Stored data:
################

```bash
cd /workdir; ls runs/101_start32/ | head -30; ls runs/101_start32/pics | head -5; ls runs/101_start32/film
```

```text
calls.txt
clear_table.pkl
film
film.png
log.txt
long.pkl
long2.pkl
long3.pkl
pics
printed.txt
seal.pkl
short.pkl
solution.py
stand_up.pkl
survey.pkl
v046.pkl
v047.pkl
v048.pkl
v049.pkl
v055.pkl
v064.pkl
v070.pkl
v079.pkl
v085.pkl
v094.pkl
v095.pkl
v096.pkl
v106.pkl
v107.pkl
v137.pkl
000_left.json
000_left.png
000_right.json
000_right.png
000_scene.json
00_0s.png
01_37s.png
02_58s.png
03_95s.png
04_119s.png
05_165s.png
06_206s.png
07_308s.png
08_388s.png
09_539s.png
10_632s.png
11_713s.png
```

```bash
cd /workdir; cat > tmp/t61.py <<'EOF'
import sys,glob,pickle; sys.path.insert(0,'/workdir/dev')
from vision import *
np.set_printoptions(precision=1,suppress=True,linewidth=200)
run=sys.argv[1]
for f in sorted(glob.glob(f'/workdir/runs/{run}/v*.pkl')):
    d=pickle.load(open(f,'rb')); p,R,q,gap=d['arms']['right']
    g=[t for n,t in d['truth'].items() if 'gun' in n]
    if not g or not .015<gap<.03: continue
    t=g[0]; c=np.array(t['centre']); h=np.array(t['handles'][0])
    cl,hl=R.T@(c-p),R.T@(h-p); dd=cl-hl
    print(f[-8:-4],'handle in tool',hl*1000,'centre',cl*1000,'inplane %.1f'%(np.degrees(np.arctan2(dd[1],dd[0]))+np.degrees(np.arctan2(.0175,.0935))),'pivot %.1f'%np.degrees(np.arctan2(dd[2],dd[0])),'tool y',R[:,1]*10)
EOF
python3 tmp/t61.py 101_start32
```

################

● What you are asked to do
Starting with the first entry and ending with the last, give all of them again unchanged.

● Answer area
```bash
cd /workdir; ls runs/101_start32/ | head -30; ls runs/101_start32/pics | head -5; ls runs/101_start32/film
```

```text
calls.txt
clear_table.pkl
film
film.png
log.txt
long.pkl
long2.pkl
long3.pkl
pics
printed.txt
seal.pkl
short.pkl
solution.py
stand_up.pkl
survey.pkl
v046.pkl
v047.pkl
v048.pkl
v049.pkl
v055.pkl
v064.pkl
v070.pkl
v079.pkl
v085.pkl
v094.pkl
v095.pkl
v096.pkl
v106.pkl
v107.pkl
v137.pkl
000_left.json
000_left.png
000_right.json
000_right.png
000_scene.json
00_0s.png
01_37s.png
02_58s.png
03_95s.png
04_119s.png
05_165s.png
06_206s.png
07_308s.png
08_388s.png
09_539s.png
10_632s.png
11_713s.png
```

```bash
cd /workdir; cat > tmp/t61.py <<'EOF'
import sys,glob,pickle; sys.path.insert(0,'/workdir/dev')
from vision import *
np.set_printoptions(precision=1,suppress=True,linewidth=200)
run=sys.argv[1]
for f in sorted(glob.glob(f'/workdir/runs/{run}/v*.pkl')):
    d=pickle.load(open(f,'rb')); p,R,q,gap=d['arms']['right']
    g=[t for n,t in d['truth'].items() if 'gun' in n]
    if not g or not .015<gap<.03: continue
    t=g[0]; c=np.array(t['centre']); h=np.array(t['handles'][0])
    cl,hl=R.T@(c-p),R.T@(h-p); dd=cl-hl
    print(f[-8:-4],'handle in tool',hl*1000,'centre',cl*1000,'inplane %.1f'%(np.degrees(np.arctan2(dd[1],dd[0]))+np.degrees(np.arctan2(.0175,.0935))),'pivot %.1f'%np.degrees(np.arctan2(dd[2],dd[0])),'tool y',R[:,1]*10)
EOF
python3 tmp/t61.py 101_start32
```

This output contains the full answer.